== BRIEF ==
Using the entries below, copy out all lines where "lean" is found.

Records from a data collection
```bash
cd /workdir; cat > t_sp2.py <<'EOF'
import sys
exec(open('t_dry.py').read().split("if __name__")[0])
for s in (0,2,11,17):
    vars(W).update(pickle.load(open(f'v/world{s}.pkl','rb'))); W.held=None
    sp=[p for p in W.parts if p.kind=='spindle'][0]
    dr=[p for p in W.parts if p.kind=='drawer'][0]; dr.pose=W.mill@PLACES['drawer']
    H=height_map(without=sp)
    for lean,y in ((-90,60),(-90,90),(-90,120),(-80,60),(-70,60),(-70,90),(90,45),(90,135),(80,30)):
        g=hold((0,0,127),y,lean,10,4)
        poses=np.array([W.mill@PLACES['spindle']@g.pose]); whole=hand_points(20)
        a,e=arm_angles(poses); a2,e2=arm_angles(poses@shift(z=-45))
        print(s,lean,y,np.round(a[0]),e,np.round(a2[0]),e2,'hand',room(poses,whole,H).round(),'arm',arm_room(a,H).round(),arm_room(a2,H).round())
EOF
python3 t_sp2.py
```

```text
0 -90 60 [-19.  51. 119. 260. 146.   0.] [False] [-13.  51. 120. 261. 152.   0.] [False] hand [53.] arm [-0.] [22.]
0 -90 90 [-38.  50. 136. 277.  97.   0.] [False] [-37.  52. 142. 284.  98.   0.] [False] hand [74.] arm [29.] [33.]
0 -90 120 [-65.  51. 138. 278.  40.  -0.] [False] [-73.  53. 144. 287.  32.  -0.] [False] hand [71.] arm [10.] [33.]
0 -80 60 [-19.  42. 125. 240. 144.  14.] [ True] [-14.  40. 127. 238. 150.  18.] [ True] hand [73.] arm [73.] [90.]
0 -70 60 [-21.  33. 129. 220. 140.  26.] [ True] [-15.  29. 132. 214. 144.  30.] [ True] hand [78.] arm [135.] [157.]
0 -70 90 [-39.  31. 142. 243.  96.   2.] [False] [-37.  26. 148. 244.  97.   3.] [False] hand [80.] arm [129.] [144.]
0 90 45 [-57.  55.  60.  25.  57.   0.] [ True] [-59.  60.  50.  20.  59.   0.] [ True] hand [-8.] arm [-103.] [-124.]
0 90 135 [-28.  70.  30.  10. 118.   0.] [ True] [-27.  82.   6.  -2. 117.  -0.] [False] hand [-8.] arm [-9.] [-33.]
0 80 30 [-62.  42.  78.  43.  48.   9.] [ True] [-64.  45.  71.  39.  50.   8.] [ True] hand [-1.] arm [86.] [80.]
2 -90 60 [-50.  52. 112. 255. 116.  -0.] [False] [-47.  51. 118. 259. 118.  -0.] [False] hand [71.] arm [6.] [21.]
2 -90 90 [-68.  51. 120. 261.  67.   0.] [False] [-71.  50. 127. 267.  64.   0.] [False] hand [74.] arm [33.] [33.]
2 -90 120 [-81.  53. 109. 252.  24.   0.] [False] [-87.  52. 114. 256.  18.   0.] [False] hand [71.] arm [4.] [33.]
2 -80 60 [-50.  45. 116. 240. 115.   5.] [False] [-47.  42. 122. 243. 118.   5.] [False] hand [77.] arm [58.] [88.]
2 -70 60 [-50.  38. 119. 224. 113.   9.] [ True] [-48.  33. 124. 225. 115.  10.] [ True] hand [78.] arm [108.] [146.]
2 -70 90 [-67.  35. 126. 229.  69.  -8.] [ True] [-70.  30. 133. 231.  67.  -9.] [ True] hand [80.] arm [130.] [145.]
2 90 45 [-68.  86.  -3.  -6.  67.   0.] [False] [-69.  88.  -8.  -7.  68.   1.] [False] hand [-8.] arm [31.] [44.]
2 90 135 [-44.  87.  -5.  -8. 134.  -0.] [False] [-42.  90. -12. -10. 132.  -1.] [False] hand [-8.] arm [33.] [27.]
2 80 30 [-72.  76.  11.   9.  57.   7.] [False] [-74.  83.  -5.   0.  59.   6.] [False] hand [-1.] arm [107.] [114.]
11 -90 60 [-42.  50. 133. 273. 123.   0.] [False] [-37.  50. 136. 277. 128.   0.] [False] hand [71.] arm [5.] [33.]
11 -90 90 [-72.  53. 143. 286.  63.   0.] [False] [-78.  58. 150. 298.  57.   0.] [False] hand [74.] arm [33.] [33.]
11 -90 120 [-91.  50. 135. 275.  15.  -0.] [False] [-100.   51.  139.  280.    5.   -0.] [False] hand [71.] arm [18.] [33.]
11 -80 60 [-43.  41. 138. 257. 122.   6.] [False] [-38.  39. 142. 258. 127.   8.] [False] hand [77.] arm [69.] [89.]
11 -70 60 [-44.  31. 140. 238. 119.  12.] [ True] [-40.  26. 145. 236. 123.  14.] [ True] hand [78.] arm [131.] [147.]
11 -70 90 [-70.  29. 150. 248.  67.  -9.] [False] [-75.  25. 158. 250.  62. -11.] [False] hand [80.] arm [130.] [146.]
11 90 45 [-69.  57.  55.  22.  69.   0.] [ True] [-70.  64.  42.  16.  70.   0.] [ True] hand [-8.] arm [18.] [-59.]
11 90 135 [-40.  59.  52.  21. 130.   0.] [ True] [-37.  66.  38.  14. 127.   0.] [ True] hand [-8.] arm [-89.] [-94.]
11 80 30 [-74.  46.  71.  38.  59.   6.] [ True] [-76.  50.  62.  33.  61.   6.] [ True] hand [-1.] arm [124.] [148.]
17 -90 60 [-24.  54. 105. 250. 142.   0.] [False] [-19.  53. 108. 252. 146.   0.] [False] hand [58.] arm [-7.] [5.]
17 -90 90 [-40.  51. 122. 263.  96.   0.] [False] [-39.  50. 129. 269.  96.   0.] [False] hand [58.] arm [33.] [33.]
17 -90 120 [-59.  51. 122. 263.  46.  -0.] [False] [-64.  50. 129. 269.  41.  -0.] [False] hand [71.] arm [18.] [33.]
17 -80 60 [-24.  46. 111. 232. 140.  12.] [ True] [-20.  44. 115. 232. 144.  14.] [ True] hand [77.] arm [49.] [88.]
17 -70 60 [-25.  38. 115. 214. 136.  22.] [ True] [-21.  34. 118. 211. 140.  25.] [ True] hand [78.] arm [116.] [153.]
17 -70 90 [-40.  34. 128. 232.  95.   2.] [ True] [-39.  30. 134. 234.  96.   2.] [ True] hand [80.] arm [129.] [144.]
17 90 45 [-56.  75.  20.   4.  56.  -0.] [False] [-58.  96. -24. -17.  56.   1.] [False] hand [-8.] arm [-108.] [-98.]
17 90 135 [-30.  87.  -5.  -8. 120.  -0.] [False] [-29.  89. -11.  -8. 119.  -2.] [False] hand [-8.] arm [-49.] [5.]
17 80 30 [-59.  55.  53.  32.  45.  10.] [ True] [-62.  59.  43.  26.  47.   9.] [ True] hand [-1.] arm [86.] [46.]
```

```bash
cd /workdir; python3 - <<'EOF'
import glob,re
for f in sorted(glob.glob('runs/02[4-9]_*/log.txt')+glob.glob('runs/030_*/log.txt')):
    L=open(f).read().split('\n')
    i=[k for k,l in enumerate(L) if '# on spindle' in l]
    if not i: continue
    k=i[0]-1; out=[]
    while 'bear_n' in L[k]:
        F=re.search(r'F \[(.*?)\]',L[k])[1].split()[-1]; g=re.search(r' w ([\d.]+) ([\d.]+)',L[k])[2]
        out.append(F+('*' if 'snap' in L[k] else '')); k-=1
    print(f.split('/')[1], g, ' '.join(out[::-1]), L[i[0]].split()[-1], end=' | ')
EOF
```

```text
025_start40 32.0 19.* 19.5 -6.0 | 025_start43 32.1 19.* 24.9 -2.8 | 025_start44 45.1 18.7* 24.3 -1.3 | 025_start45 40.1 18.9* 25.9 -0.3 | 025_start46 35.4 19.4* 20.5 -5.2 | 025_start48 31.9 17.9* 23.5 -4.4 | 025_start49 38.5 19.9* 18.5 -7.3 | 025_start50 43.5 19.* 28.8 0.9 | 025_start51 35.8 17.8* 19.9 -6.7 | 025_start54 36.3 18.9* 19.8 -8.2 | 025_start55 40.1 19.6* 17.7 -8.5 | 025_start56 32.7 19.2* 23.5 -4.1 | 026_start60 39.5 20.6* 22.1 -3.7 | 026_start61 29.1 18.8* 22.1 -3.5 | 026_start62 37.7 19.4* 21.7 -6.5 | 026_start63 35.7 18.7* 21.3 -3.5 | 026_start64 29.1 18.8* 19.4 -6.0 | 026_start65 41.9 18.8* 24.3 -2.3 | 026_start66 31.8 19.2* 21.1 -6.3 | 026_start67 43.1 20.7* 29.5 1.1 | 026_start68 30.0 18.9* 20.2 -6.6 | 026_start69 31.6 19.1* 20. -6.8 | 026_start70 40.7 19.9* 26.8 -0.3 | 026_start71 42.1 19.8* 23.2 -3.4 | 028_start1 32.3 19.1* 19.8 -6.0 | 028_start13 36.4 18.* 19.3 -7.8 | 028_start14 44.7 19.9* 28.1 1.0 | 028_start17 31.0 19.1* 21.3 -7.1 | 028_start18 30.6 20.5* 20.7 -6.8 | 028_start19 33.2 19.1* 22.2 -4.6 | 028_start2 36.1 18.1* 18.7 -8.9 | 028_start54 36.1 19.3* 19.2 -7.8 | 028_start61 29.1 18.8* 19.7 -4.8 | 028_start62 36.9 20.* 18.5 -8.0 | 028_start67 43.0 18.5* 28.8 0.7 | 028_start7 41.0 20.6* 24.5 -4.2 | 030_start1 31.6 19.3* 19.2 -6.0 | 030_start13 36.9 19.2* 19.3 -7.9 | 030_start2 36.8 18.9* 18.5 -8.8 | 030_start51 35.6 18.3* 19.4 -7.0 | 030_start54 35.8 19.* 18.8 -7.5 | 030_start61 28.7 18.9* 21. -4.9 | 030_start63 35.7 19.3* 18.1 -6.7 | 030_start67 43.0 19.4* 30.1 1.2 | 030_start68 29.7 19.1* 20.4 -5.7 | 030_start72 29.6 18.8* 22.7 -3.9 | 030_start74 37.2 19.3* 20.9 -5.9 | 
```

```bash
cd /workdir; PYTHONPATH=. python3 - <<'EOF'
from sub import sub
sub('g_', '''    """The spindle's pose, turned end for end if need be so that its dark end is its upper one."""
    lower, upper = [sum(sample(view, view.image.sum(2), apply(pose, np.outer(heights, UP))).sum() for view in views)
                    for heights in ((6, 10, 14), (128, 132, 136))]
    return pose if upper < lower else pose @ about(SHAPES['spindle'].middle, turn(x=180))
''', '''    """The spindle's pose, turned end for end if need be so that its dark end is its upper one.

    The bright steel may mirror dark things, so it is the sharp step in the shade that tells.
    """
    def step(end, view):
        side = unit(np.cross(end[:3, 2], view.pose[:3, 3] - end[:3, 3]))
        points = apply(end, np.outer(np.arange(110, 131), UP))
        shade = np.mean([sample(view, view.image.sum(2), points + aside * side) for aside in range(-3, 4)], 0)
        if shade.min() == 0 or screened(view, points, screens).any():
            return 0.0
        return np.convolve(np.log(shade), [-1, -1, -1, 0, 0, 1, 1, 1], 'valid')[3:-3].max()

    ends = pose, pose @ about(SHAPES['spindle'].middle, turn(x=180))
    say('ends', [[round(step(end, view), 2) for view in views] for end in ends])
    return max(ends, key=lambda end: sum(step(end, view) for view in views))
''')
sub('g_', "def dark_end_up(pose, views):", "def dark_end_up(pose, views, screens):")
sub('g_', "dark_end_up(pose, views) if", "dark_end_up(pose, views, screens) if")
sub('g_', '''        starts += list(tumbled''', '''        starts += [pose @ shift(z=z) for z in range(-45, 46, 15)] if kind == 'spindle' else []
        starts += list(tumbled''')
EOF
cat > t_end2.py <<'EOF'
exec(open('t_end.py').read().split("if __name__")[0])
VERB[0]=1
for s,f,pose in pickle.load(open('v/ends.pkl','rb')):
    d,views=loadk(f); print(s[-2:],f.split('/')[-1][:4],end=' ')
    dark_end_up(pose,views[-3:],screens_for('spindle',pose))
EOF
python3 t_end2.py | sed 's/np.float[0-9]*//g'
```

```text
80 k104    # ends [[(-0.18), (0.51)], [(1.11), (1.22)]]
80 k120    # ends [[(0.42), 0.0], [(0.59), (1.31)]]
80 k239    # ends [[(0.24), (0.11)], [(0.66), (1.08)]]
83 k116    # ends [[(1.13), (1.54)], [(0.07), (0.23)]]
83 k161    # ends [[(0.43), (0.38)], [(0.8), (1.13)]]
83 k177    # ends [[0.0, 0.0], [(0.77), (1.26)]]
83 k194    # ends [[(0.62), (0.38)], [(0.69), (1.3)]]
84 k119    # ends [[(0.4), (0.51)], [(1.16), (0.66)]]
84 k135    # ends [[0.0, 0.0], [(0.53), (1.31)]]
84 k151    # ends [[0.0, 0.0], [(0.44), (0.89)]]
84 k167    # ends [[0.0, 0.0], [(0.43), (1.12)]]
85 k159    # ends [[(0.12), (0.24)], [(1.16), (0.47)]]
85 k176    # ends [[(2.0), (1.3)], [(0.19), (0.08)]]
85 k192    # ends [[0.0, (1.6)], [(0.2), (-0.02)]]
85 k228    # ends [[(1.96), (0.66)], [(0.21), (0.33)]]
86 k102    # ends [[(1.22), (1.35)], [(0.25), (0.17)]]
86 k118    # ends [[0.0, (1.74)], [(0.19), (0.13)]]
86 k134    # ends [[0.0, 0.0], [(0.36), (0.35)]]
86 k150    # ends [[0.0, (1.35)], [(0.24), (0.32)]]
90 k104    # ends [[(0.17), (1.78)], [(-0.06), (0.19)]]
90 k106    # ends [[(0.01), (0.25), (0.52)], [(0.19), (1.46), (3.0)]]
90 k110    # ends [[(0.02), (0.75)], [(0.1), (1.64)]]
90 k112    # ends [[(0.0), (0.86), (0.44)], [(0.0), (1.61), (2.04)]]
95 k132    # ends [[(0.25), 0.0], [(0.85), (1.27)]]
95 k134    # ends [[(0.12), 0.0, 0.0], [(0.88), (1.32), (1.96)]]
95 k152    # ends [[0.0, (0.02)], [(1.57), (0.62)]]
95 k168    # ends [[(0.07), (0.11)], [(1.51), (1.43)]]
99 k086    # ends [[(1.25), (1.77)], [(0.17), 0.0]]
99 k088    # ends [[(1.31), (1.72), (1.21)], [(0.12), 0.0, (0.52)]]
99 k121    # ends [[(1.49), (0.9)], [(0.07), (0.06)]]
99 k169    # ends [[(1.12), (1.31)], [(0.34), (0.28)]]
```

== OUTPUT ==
    for lean,y in ((-90,60),(-90,90),(-90,120),(-80,60),(-70,60),(-70,90),(90,45),(90,135),(80,30)):
        g=hold((0,0,127),y,lean,10,4)
        print(s,lean,y,np.round(a[0]),e,np.round(a2[0]),e2,'hand',room(poses,whole,H).round(),'arm',arm_room(a,H).round(),arm_room(a2,H).round())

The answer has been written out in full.